In Hagen, so Stadtsprecher Michael Kaub, arbeite die Stadt seit dem vergangenen Jahr daran, „Mechanismen im Umgang mit dem neuen Wohnungsaufsichtsgesetz zu entwickeln“. Bisher habe es solche Eingriffe aber noch nicht gegeben. „Wir nehmen das Problem sehr ernst, Hinweisen wird immer nachgegangen.“ Bislang habe es aber nur wenige gegeben.
So können in einem kleinen Mehrfamilienhaus theoretisch mehrere Dutzend Menschen ihren Wohnsitz anmelden (zumindest wenn windige Hausbesitzer die seit Herbst 2015 wieder vorgeschriebene Vermieterbescheinigung ausstellen), ohne dass die Meldebehörde dies bemerkt oder gar andere Behörden informiert. „Bei einer Neuanmeldung wird grundsätzlich nicht überprüft, wie viele Menschen unter einer Adresse gemeldet sind und ob dies möglicherweise unzulässig ist“, so Stadtsprecher Michael Kaub. „Entsprechende Warnmechanismen im EDV-System existieren nicht.“ Der Meldebehörde sei die Quadratmeter-Zahl einer Wohnung oder eines Hauses ja nicht bekannt. Insofern könne man auch nicht wissen, wie viele Menschen dort leben könnten. Und auch wenn es bei Kontrollen wie in der vergangenen Woche immer wieder zu Zwangsabmeldungen kommt: Die Stadt plant auch nicht, das bisherige Verfahren zu ändern.
Matratzenlager im Keller
Das Problem, dass die Behörden heute nicht genau wissen, wer wo tatsächlich wohnt hat zwei Facetten: Zum einen können Wohnungen für Scheinadressen missbraucht werden, wie im Fall der Mehr als 60 Zwangsabmeldungen aus der vergangen Woche. Die Menschen leben also de facto gar nicht in Hagen, beziehen aber unter bestimmten Voraussetzungen (siehe Infobox) Sozialeistungen. Oder aber es leben wirklich mehr Menschen in einem Haus, als es zulässig wäre. Hinweise darauf gibt es immer wieder. Beispiel Ewaldstraße in Wehringhausen. Im Mai werden Feuerwehr und Polizei hier zu einem Kellerbrand gerufen, der letztlich glimpflich verläuft.
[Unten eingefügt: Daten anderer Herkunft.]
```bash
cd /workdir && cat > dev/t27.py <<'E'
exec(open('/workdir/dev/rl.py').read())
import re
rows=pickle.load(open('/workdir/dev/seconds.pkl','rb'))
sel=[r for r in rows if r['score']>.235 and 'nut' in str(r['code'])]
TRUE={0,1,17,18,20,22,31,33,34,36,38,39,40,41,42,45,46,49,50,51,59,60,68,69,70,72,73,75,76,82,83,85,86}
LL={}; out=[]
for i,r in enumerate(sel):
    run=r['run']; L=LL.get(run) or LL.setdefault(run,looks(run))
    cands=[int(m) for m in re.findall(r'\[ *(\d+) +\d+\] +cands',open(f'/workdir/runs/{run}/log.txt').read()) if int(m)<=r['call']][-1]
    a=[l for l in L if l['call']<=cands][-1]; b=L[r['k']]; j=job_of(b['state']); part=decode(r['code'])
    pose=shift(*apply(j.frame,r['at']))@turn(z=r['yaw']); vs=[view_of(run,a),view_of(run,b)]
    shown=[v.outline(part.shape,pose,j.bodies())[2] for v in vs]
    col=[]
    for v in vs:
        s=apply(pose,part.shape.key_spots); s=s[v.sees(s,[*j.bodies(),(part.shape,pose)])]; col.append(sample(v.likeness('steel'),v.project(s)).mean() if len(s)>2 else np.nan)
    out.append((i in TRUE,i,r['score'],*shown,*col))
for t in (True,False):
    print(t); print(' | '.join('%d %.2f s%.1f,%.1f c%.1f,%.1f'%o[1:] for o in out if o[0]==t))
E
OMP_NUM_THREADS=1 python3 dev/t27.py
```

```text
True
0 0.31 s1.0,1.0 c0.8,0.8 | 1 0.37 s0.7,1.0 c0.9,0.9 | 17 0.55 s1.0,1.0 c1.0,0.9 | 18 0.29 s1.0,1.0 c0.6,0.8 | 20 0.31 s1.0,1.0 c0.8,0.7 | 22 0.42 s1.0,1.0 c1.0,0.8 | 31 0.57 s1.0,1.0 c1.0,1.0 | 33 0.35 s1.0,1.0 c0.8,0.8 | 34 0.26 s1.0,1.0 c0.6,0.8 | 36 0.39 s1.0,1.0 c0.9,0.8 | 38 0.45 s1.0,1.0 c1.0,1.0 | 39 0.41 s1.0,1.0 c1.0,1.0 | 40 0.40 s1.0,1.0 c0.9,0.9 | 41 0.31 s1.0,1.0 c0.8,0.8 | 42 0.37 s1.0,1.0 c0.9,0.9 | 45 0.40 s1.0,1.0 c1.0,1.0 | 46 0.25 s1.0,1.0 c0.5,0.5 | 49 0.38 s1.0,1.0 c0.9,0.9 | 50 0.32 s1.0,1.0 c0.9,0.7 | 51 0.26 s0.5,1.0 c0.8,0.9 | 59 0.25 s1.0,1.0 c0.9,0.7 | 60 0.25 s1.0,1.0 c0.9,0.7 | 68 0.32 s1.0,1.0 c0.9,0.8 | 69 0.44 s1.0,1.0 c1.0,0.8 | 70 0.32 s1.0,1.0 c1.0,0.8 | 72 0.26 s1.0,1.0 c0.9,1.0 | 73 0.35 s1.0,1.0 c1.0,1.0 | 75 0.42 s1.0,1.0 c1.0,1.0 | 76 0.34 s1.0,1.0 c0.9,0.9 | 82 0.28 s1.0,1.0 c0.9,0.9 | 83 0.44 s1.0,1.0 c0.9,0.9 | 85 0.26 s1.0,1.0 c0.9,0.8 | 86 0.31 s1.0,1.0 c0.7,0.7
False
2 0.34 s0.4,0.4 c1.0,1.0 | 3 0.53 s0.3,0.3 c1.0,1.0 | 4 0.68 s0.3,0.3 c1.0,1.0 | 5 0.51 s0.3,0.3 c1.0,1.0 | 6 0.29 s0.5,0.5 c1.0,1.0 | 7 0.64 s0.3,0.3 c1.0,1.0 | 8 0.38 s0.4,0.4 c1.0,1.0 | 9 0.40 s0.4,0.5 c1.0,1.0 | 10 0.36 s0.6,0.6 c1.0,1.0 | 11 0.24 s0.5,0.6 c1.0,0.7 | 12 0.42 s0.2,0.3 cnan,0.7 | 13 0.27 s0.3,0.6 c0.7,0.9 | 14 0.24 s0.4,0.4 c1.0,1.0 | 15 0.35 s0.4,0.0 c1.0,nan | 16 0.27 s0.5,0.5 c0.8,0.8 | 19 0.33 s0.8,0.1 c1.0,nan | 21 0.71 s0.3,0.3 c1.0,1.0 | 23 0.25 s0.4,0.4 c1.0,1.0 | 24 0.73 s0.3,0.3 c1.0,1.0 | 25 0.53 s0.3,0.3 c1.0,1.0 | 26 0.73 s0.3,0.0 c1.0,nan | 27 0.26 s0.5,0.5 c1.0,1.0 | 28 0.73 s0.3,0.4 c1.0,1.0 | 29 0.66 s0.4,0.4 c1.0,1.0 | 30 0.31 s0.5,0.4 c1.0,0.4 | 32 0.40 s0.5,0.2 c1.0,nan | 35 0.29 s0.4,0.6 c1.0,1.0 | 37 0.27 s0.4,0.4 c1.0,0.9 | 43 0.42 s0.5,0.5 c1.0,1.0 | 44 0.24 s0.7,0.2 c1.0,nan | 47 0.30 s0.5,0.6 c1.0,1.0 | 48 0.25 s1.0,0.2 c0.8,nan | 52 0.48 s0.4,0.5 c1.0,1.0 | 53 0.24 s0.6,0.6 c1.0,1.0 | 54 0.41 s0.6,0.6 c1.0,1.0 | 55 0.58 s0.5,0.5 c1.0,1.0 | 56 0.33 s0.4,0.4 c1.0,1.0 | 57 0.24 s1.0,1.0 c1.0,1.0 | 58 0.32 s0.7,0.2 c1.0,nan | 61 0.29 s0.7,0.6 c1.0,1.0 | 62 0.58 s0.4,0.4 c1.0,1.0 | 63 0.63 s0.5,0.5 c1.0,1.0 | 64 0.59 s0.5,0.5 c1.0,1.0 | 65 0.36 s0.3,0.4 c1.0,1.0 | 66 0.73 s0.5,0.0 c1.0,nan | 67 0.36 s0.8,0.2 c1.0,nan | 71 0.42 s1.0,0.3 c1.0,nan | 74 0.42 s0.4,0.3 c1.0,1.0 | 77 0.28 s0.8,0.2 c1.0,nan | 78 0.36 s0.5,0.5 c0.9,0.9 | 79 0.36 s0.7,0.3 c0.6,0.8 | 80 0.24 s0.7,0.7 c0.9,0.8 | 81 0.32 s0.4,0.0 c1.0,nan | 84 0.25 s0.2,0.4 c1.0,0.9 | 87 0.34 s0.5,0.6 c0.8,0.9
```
Die Polizeibeamten werden aber stutzig, weil sie im Keller ein regelrechtes Matratzenlager finden. Die Hausverwalterin sagt, dass sich dort Bewohner einen Treffpunkt eingerichtet hätten. Ob es nur ein Treffpunkt oder auch eine unwürdige Schlafgelegenheit für Zuwanderer aus Südosteuropa war, bleibt ungeklärt.
In diesem Fall hätte allerdings auch ein Alarmierungssystem beim Einwohnermeldeamt nichts gebracht. Nach WP-Informationen waren nur sieben Personen in dem Mehrfamilienhaus offiziell gemeldet. Und es gehörte auch nicht zu den 30 bis 40 Problemhäusern, die die Stadt im Visier hat. Es sei zu vermuten, dass es Überbelegungen von Wohnungen in Hagen gebe, so die Einschätzung der Stadt. Das seien aber allenfalls Einzelfälle.